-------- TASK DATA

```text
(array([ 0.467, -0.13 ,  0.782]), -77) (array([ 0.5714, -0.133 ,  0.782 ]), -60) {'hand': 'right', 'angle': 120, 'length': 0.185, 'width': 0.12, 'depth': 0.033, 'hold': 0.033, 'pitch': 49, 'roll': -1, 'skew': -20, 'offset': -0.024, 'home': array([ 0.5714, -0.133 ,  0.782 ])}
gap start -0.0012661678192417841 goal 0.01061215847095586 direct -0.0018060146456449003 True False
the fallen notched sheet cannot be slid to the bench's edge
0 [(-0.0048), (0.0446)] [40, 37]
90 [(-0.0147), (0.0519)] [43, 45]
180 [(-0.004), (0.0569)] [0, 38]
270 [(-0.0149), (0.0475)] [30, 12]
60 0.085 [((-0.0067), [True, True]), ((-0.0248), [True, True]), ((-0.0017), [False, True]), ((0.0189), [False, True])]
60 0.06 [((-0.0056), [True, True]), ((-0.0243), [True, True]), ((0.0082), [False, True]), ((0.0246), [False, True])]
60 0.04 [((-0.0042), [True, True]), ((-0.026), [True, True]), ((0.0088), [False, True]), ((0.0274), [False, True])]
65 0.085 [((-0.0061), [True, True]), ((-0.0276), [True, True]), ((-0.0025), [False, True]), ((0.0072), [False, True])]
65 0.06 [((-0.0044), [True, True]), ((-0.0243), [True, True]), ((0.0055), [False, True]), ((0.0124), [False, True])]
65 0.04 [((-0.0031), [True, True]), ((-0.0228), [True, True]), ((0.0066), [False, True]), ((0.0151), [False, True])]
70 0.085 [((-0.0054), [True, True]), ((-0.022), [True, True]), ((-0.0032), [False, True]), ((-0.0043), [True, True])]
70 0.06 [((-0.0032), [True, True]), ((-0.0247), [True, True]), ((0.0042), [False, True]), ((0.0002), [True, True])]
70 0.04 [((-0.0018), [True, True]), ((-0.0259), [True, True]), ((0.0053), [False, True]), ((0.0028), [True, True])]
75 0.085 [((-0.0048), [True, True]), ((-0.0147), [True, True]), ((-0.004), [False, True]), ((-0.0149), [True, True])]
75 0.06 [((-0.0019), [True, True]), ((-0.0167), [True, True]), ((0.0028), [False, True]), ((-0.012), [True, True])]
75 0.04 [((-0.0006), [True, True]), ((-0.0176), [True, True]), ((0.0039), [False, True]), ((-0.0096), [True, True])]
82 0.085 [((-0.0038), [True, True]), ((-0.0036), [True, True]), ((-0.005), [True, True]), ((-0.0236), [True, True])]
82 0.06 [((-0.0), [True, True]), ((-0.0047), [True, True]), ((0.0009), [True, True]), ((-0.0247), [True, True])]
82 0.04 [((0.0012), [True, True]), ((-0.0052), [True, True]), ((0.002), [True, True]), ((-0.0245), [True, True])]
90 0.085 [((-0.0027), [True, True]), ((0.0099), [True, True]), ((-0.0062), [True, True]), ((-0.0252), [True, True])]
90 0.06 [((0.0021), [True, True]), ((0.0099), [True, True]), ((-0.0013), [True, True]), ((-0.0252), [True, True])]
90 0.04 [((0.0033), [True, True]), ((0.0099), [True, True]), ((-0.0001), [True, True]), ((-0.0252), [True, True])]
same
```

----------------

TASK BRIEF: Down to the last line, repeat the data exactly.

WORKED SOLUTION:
```text
(array([ 0.467, -0.13 ,  0.782]), -77) (array([ 0.5714, -0.133 ,  0.782 ]), -60) {'hand': 'right', 'angle': 120, 'length': 0.185, 'width': 0.12, 'depth': 0.033, 'hold': 0.033, 'pitch': 49, 'roll': -1, 'skew': -20, 'offset': -0.024, 'home': array([ 0.5714, -0.133 ,  0.782 ])}
gap start -0.0012661678192417841 goal 0.01061215847095586 direct -0.0018060146456449003 True False
the fallen notched sheet cannot be slid to the bench's edge
0 [(-0.0048), (0.0446)] [40, 37]
90 [(-0.0147), (0.0519)] [43, 45]
180 [(-0.004), (0.0569)] [0, 38]
270 [(-0.0149), (0.0475)] [30, 12]
60 0.085 [((-0.0067), [True, True]), ((-0.0248), [True, True]), ((-0.0017), [False, True]), ((0.0189), [False, True])]
60 0.06 [((-0.0056), [True, True]), ((-0.0243), [True, True]), ((0.0082), [False, True]), ((0.0246), [False, True])]
60 0.04 [((-0.0042), [True, True]), ((-0.026), [True, True]), ((0.0088), [False, True]), ((0.0274), [False, True])]
65 0.085 [((-0.0061), [True, True]), ((-0.0276), [True, True]), ((-0.0025), [False, True]), ((0.0072), [False, True])]
65 0.06 [((-0.0044), [True, True]), ((-0.0243), [True, True]), ((0.0055), [False, True]), ((0.0124), [False, True])]
65 0.04 [((-0.0031), [True, True]), ((-0.0228), [True, True]), ((0.0066), [False, True]), ((0.0151), [False, True])]
70 0.085 [((-0.0054), [True, True]), ((-0.022), [True, True]), ((-0.0032), [False, True]), ((-0.0043), [True, True])]
70 0.06 [((-0.0032), [True, True]), ((-0.0247), [True, True]), ((0.0042), [False, True]), ((0.0002), [True, True])]
70 0.04 [((-0.0018), [True, True]), ((-0.0259), [True, True]), ((0.0053), [False, True]), ((0.0028), [True, True])]
75 0.085 [((-0.0048), [True, True]), ((-0.0147), [True, True]), ((-0.004), [False, True]), ((-0.0149), [True, True])]
75 0.06 [((-0.0019), [True, True]), ((-0.0167), [True, True]), ((0.0028), [False, True]), ((-0.012), [True, True])]
75 0.04 [((-0.0006), [True, True]), ((-0.0176), [True, True]), ((0.0039), [False, True]), ((-0.0096), [True, True])]
82 0.085 [((-0.0038), [True, True]), ((-0.0036), [True, True]), ((-0.005), [True, True]), ((-0.0236), [True, True])]
82 0.06 [((-0.0), [True, True]), ((-0.0047), [True, True]), ((0.0009), [True, True]), ((-0.0247), [True, True])]
82 0.04 [((0.0012), [True, True]), ((-0.0052), [True, True]), ((0.002), [True, True]), ((-0.0245), [True, True])]
90 0.085 [((-0.0027), [True, True]), ((0.0099), [True, True]), ((-0.0062), [True, True]), ((-0.0252), [True, True])]
90 0.06 [((0.0021), [True, True]), ((0.0099), [True, True]), ((-0.0013), [True, True]), ((-0.0252), [True, True])]
90 0.04 [((0.0033), [True, True]), ((0.0099), [True, True]), ((-0.0001), [True, True]), ((-0.0252), [True, True])]
same
```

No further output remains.